Вскоре дед объявил им: «Я привел себе коня». Этот миг оказался пророческим, незыблемым началом, это была его дань собственной совести, судорожная плата за вид из окна на тех, которые шли ради него и ради других по этому удивительному свету.
От восьмидесяти лошадей в деревне уцелело всего одиннадцать, и одна из них была запрятана так надежно, что дед с трудом отыскал ее. Со злостью и от жалости раздавив в кровавую лепешку струп оводов у нее в паху, он застыдился, накинул на лошадь оброть и повел домой серединой улицы. Люди, поглядывая на него из-за колышущихся занавесок, не могли даже смеяться при виде этого сумасбродства. Еще пылали ярким пламенем амбары и вздрагивала земля, а они шли пустой улицей — дед, словно на ватных ногах, и конь, который, собственно, тащил его, и они путались друг у друга в ногах. И тут раздалась музыка. Дед потрогал свою горячую голову, но музыка была явью, играл оркестр. Смеркалось, они шли мимо сада, цветущего на диво пышно, музыканты один за другим переставали терзать инструменты, и после бесконечной паузы, после тишины, барабан рассыпал дробный топот копыт, к этим звукам присоединилась труба, и тут дед понял, словно прочел в букваре, — что бы ни болтали по деревне, гнусной войне пришел конец, коли лошади нужны теперь только крестьянину.
Он шел, и ему виделась покрытая пеной кобыла и рядом — мокрый жеребенок с тяжелой головой; шел и видел конюха: он завязывал кобыле хвост узлом и спутывал задние ноги толстой веревкой, чтобы она не пробила жеребцу дыру до самого сердца; шел и видел, как подводят кобылу к обгрызенной деревянной ограде, по другую сторону которой щерит зубы желтогривый жеребец, таращит налитые кровью глаза на эту кобылу, кобылку, осужденную на удивительное чудо и для этого и спутанную.
Он шел, и ему виделись истомившиеся жаждой лошади на берегу пруда, и всякий раз, видя лошадей, он видел и себя, изнывающего от жажды, с тяжелой головой, видел себя, истекающего кровью и задыхающегося.
— Я хочу покататься, — заканючил Еник.
Дед погладил его по волосам.
— Поезд наш уедет.
— Будет другой, — раздалось у них за спиной.

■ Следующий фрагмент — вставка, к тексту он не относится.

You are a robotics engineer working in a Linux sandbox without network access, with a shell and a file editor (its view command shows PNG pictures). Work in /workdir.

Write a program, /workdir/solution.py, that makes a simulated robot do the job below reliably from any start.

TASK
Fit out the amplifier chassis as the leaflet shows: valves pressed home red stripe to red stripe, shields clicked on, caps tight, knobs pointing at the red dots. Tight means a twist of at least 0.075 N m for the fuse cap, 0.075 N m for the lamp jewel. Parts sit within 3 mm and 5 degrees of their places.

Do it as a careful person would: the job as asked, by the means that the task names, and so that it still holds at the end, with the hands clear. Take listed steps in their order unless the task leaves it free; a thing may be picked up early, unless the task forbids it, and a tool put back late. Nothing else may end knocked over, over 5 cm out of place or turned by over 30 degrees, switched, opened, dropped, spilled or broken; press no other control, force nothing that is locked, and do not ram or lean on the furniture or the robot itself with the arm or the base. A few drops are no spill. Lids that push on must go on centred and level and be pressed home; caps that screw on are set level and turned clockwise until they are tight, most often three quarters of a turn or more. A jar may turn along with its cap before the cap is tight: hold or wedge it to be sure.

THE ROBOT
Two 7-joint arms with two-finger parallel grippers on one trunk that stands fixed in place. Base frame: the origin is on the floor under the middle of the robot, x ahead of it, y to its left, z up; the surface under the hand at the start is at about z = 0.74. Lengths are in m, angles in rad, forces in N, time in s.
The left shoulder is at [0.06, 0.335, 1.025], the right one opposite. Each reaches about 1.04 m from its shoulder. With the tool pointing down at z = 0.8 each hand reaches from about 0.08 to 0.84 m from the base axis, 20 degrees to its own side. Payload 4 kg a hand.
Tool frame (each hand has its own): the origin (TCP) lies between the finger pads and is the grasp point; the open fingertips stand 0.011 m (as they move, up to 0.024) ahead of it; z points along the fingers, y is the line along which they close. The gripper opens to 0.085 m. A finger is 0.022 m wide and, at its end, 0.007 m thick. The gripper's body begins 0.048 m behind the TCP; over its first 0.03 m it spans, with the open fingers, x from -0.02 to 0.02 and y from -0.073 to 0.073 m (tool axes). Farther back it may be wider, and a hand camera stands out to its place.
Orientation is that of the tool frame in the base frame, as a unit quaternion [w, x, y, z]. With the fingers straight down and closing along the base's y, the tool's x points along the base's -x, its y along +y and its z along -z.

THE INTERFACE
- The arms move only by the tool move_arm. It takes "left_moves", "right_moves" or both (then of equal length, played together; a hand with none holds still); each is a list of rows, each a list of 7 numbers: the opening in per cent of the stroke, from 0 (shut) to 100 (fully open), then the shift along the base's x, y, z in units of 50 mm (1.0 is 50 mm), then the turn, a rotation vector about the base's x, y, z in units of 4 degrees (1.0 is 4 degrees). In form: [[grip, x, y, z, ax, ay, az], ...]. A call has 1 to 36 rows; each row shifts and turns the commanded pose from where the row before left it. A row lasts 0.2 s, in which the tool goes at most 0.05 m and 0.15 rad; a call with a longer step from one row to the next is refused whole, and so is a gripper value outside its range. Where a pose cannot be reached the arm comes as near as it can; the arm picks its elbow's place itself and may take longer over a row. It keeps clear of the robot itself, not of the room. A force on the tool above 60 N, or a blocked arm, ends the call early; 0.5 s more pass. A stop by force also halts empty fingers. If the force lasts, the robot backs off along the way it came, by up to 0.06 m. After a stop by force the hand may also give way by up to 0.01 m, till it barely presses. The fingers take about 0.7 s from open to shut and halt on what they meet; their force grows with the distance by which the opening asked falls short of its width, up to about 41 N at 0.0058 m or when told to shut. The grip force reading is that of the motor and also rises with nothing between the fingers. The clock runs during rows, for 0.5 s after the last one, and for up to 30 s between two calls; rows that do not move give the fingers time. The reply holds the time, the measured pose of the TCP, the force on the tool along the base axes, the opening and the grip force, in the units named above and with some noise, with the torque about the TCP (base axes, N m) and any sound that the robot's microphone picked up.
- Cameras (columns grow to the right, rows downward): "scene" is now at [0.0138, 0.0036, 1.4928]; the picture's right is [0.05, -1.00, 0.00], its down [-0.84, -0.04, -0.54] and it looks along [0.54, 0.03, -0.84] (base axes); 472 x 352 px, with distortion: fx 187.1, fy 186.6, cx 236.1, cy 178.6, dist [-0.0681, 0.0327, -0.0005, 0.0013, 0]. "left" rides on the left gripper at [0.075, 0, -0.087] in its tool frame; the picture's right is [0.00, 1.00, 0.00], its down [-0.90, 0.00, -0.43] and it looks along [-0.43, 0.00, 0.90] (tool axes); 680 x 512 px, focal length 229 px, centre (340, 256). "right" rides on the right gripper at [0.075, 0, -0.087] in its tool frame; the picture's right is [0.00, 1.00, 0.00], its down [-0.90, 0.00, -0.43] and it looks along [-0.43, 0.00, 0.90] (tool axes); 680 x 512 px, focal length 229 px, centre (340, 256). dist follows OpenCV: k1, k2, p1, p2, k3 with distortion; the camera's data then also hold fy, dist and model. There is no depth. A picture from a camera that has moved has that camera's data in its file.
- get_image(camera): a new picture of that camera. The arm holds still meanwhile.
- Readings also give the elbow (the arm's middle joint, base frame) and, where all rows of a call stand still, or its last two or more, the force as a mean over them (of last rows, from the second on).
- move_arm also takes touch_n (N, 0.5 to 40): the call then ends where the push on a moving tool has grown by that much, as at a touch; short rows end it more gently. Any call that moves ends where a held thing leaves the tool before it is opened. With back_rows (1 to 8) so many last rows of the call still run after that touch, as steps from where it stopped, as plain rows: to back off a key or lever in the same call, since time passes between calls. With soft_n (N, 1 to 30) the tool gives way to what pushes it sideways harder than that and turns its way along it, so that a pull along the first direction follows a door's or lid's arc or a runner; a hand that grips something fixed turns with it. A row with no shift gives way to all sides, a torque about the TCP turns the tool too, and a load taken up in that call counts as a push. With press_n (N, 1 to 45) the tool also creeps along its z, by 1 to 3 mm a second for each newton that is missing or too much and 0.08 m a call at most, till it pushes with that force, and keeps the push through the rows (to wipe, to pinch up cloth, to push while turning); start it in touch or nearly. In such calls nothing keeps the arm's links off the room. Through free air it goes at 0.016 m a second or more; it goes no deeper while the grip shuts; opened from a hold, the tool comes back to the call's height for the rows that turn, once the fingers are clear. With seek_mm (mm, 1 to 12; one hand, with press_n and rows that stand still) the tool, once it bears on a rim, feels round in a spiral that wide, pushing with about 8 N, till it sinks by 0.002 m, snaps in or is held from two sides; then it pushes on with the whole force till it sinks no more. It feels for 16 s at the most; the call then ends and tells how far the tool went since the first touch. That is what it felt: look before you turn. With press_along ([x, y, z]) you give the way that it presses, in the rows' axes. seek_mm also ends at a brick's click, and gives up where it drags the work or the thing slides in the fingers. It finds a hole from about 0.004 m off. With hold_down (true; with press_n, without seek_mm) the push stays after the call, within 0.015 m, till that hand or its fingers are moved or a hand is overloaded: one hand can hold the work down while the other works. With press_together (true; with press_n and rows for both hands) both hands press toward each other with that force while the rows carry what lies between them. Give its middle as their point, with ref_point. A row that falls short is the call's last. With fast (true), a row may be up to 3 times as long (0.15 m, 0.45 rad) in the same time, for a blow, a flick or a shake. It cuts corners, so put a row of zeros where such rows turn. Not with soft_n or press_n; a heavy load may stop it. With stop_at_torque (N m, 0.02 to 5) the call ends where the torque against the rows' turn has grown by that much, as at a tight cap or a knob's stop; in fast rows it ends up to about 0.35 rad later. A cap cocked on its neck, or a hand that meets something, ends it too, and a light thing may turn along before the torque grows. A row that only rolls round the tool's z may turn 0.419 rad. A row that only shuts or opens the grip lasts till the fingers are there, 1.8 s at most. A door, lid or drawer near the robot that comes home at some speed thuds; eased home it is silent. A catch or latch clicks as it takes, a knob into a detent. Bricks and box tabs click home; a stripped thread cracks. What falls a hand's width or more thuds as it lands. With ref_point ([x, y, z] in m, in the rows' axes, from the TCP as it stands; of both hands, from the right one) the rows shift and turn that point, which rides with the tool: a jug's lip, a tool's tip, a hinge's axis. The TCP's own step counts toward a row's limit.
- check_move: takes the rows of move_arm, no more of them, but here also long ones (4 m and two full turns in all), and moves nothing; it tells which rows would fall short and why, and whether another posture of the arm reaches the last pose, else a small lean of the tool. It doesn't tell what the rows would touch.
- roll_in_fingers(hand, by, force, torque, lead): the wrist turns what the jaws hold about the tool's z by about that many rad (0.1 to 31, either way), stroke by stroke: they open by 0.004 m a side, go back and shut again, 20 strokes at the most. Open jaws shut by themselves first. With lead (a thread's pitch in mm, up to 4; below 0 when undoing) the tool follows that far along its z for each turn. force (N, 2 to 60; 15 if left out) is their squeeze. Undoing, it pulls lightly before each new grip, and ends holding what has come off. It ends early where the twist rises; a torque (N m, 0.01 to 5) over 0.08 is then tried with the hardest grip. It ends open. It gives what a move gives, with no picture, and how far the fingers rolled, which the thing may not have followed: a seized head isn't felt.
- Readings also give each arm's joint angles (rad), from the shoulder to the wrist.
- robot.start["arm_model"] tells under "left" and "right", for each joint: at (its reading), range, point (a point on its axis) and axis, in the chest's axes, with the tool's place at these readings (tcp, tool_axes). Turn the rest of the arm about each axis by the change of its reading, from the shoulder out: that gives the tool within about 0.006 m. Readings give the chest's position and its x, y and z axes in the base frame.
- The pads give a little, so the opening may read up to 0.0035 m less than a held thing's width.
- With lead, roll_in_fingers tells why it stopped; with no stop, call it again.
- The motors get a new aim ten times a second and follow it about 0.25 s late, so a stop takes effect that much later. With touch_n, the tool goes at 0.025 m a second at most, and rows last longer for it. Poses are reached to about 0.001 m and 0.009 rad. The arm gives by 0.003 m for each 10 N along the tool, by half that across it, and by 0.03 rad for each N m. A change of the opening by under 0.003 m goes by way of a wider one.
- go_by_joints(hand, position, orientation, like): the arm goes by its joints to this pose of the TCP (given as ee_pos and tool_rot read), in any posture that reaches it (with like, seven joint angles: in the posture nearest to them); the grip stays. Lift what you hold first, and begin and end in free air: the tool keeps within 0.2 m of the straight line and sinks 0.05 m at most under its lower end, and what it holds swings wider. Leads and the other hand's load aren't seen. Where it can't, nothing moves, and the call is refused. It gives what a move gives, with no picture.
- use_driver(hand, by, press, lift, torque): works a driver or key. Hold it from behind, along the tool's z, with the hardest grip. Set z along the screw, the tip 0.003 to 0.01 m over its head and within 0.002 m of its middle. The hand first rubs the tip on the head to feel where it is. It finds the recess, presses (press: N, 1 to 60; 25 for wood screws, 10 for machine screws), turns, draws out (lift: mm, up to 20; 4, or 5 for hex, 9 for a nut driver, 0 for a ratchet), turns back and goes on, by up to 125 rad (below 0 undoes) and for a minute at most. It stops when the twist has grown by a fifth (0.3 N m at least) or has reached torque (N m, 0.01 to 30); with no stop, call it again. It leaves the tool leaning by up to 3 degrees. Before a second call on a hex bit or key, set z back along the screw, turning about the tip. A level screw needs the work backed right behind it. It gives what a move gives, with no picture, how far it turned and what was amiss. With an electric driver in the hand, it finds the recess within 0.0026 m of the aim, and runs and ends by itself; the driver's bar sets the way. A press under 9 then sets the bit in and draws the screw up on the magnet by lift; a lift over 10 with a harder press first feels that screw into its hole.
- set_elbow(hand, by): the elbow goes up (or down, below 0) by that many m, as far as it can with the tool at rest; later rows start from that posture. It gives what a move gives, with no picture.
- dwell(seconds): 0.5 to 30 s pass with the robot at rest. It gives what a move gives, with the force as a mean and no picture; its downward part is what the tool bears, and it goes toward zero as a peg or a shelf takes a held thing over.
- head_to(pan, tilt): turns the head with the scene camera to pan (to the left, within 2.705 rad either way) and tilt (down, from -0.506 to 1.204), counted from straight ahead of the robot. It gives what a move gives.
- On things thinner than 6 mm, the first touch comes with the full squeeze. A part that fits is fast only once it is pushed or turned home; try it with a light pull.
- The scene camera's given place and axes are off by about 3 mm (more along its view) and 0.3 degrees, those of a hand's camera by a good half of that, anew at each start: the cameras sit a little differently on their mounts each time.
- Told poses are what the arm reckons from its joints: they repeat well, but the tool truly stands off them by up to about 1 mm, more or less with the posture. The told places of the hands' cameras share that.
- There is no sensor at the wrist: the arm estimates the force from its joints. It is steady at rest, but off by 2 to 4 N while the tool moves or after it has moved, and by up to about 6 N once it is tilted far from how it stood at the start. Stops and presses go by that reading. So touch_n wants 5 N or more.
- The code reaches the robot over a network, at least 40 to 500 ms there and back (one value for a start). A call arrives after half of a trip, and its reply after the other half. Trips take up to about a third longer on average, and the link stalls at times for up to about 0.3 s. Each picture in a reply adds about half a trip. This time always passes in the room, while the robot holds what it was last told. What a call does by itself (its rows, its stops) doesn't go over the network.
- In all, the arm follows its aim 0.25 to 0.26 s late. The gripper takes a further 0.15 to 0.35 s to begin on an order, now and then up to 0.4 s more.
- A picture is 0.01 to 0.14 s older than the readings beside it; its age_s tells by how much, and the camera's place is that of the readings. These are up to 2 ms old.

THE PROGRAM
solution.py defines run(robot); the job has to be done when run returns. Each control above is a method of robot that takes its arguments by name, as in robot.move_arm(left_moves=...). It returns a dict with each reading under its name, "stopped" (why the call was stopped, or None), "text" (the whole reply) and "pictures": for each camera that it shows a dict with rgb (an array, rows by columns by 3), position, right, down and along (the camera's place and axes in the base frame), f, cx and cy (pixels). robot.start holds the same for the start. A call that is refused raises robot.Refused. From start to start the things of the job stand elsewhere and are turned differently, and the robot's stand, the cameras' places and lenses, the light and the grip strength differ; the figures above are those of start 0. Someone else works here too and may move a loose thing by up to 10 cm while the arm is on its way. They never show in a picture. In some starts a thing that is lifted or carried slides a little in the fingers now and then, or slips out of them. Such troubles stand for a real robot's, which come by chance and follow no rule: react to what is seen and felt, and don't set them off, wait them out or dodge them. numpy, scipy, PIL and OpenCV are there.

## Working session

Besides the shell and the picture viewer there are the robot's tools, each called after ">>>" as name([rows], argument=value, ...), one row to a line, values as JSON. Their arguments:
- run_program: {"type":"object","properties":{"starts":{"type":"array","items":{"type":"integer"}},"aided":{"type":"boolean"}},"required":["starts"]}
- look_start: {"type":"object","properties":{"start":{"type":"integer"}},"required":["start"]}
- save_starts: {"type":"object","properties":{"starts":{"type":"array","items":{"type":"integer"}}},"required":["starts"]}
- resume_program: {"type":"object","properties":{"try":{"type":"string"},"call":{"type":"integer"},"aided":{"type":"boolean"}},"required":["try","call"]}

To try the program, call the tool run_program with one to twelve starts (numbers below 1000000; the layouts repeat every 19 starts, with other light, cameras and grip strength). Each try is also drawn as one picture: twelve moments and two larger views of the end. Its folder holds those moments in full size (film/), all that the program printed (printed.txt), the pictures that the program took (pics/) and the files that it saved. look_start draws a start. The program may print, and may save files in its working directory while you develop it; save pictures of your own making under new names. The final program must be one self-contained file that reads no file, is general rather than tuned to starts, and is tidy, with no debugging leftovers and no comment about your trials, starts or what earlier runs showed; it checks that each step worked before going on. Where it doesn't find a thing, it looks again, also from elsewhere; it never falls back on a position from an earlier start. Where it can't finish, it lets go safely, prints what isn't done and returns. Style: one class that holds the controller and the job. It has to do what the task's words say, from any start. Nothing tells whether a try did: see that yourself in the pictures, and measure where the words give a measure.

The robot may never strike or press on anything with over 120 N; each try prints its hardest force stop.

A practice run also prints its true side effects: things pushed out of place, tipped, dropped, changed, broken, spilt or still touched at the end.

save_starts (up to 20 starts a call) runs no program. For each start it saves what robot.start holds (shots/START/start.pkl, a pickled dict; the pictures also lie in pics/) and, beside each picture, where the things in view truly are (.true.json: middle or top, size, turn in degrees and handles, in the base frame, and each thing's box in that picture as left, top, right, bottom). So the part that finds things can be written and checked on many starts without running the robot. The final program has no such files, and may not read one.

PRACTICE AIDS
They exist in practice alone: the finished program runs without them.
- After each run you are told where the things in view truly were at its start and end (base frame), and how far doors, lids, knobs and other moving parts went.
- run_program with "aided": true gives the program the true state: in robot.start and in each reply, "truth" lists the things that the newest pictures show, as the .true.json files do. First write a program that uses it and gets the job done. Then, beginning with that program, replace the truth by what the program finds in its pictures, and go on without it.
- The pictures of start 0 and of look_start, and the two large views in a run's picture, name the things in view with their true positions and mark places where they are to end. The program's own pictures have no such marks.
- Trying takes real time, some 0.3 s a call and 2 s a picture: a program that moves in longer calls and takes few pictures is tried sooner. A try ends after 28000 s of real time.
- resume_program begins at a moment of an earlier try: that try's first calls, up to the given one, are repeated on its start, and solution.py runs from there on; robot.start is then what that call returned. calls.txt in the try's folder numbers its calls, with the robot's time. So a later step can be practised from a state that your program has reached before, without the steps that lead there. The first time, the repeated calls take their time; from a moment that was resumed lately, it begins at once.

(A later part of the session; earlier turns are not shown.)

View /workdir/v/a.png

Знакомый деду голос. Дед медленно обернулся. Он не ошибся. С травы не спеша и с усилием поднимался Губерт, похожий на только что срубленное дерево. Удерживаясь каким-то чудом, неуверенно ищет оно свое первоначальное место. Губерт тихим шепотом окликнул печального белого коня в серых яблоках и подсадил Еника на его удобную спину. Конь повернул голову; в глазах у него было солнце и аромат жаркого дня — в ноздрях. Еник вцепился пальцами в гриву, крепко сомкнув веки, которые не открыл бы ни за что на свете. Что за счастье ничего не видеть и бояться открыть глаза, ненадежное превосходство в начале увлекательного пути!
— Теперь я мог бы нарвать черешни, сколько захочу, — заикаясь, сказал Еник деду и, разом открыв глаза, огляделся. Он вознесся высоко, под самое небо, и видел далеко-далеко — за лес, за реку. Колыхающийся мир вокруг предлагал себя и давал, манил далью, странницы-тучки звали за собой. Еник запрокинул голову. Небо вырастало из земли и потом снова послушно уходило в землю. Так, во всяком случае, ему казалось. Так он видел, так понимал простиравшееся перед ним, чтобы не испугаться вида пропасти, холодящей бездонности. Еник еще жил в колыбели нежных красок и сладких ароматов.
Губерт довел коня за узду до самого конца аллеи из акаций, там придержал его и повернул назад.
Дед смотрел им вслед. Кто-то всунул ему в руку прохладную бутылку с вином.
Туча пыли пригнала белый «мерседес», из него вышел пижон в клетчатом пиджаке и лазурно-голубых брюках и нетерпеливо постучал золотым карандашиком по блокноту в крокодиловой коже. И тут же услужливый мужчина с объемистым портфелем принялся усердно распоряжаться. Он несмелым голосом выкрикивал цену, мужчина в клетчатом пиджаке долго вертел головой, прежде чем согласно кивнуть, и что-то зачеркивал в блокноте.